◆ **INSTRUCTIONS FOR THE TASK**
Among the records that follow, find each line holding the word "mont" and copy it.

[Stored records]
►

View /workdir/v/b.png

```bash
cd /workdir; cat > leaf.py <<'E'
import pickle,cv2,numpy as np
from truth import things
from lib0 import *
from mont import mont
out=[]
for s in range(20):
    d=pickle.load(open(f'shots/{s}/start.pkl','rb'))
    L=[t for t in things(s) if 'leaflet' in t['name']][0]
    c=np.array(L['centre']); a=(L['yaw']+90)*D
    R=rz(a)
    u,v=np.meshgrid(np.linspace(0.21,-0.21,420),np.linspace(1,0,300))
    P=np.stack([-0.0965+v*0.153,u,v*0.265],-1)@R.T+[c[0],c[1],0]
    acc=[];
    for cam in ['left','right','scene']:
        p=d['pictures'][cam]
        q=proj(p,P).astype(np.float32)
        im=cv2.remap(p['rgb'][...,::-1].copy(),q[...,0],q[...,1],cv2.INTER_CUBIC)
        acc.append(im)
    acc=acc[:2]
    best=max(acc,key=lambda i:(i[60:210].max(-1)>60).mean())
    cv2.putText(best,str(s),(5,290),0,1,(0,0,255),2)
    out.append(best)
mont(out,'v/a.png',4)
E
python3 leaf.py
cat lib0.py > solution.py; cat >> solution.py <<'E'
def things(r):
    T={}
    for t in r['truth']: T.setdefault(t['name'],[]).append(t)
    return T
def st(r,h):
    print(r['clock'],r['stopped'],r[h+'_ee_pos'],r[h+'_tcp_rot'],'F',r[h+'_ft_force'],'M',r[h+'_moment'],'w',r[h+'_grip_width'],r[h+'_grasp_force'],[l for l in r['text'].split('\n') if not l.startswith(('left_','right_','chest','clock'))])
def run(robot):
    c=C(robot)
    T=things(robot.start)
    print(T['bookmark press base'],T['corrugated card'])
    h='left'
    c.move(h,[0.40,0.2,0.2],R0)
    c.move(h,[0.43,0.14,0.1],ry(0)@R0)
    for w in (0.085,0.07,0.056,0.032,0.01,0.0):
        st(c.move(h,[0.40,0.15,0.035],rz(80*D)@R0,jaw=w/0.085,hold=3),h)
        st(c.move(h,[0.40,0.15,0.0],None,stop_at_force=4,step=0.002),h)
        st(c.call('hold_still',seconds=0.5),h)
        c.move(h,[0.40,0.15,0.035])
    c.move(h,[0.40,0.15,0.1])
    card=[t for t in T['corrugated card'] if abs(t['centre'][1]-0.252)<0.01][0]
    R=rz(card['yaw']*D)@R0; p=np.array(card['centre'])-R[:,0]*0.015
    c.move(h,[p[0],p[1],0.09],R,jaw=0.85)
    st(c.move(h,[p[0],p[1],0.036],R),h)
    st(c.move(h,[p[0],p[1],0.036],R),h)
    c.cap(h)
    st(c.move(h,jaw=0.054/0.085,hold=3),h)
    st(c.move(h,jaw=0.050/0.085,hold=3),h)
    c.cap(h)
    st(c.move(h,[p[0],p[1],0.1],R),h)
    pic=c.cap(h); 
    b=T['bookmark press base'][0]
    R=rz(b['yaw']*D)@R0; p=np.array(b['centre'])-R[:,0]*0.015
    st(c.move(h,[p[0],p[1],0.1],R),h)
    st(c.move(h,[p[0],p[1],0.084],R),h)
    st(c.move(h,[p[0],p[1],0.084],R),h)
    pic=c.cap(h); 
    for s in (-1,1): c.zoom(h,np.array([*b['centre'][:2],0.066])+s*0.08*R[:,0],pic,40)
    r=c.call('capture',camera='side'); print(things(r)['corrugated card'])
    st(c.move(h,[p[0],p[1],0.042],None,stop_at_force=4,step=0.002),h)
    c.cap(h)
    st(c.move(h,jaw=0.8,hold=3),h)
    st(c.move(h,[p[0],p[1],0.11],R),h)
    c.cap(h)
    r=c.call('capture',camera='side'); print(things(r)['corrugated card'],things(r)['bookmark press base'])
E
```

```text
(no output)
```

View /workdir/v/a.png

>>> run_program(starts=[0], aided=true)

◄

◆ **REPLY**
from mont import mont
mont(out,'v/a.png',4)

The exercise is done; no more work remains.